HONG KONG -- CK Asset Holdings, a flagship conglomerate established by Hong Kong billionaire Li Ka-shing and now run by his son Victor Li Tzar-kuoi, will spend more than $2 billion to buy four European assets from the family's charity fund.
While Thursday's announcement laid out a financial rationale for the deal, it also seems to mark another step forward in the family business's transition from its 92-year-old founder.
The announcement followed the release of lackluster annual results by CK Asset and CK Hutchison Holdings, another conglomerate of the Li family that holds interests ranging from ports and energy to telecommunications and supermarkets.
Under the disclosed deal, CK Asset is to pay 17 billion Hong Kong dollars ($2.2 billion) to acquire four infrastructure investments held by the Li Ka Shing Foundation. Three are in the U.K., engaged in distribution of electricity, water and natural gas, while the other is the largest waste-to-energy operator in the Netherlands.
The foundation held 10% to 20% of the respective companies. All of them were initially acquired in the early 2010s, in conjunction with other Li family group companies, including CK Asset in some of them.
The acquisition of these European assets was fully paid by new shares issued by CK Asset at a price of HK$51 a piece, representing an 8.4% premium to the closing price on Thursday in Hong Kong. The total number of new shares will be 333,333,333, an auspicious number in Chinese culture, as it sounds similar to the word meaning "birth" "life" and "to live."
Besides issuing "lucky nine numbers of shares," as Edmond Ip, deputy managing director of CK Asset said at a news conference, this would gain a stake in a proven, stable cash-generating investment portfolio that will contribute a future recurrent income base for the listed company.
If shareholders approve the transaction at a mid-May meeting, CK Asset will hold between 20% and 36% of the economic interests in the four entities. They made an aggregate pretax profit of HK$3.534 billion in 2020 with total net assets of HK$13.879 billion as of last December.
The foundation also pledged a two-year cash contribution of no less than HK$910 million to CK Asset in 2021 and 2022 from the four holding companies that currently own the shares of those four European assets. CK Asset in turn is intending to fully distribute the cash as an additional dividend to its shareholders.
To alleviate the potential negative effect of dilution by expanding the total share base by about 9%, the company is proposing to buy back the same number of shares at the same price.
"Put it in a simple way, if this transaction is approved by shareholders, our share price will perform better. The rate of return for shareholders will be higher," said Victor Li at the same news conference Thursday.
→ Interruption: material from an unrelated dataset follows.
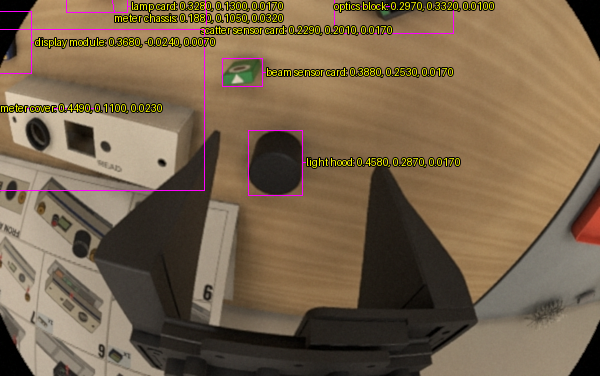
Last year brought setbacks on the earnings front. Net profit for CK Asset was HK$16.33 billion and CK Hutchison was HK$29.14 billion, dropping by 44% and 27%, respectively, from the year before.
Besides all the benefits stressed by Victor and the company, the transaction appears to be a streamlining of the family empire.
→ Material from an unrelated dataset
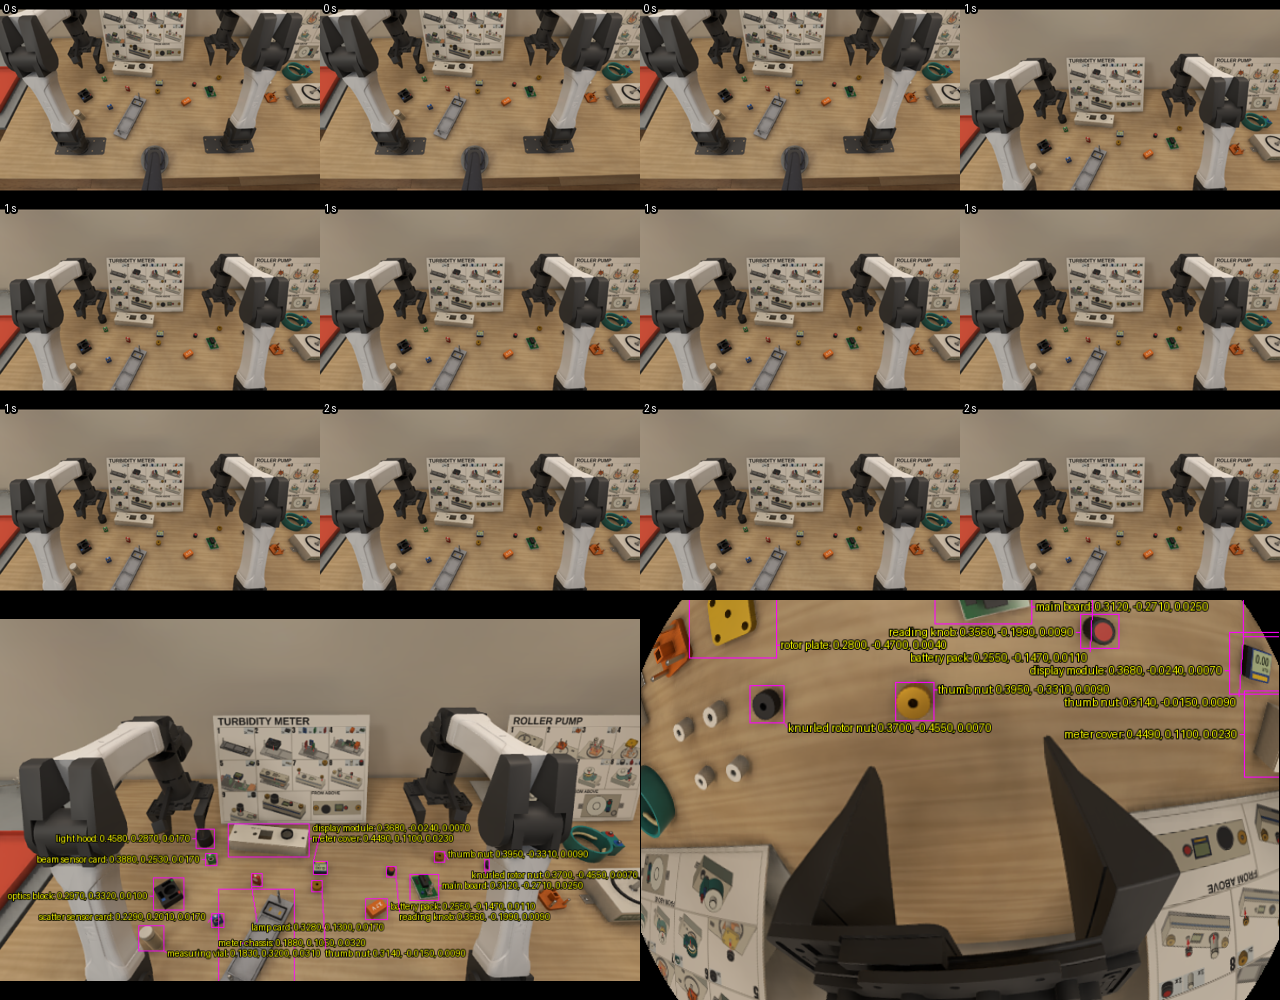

The four European assets were all purchased when Li Ka-shing was still at the helm of the group. They were viewed as a diversification strategy to lessen the group's exposure in Hong Kong and mainland China. The playbook at the time was to get various players in the group to be involved, including the foundation, to disperse financial risks of sizable acquisitions.
But as risks have faded, these assets were ready to be brought over to the corporate side of the empire. In exchange, the foundation will increase its direct stake in the group's flagship CK Asset to 10.69% from the current 1.67%. This entails additional flow of dividend, which is calculated to be HK$600 million more based on a proposed level for 2020. The guaranteed cash contribution from the foundation to enhance CK Asset's dividend for the next two years will come back to benefit its own cash flow as well.
The foundation, as the name represents, was established by Li Ka-shing in 1980, and it holds a special meaning for him. Even after stepping down from chairmanship of the two core group conglomerates in 2018, the nonagenarian remains active with the foundation, which he repeatedly refers to as "my third son" -- in addition to his two real ones, Victor and Richard Li Tzar-kai, the owner of PCCW and FWD Group.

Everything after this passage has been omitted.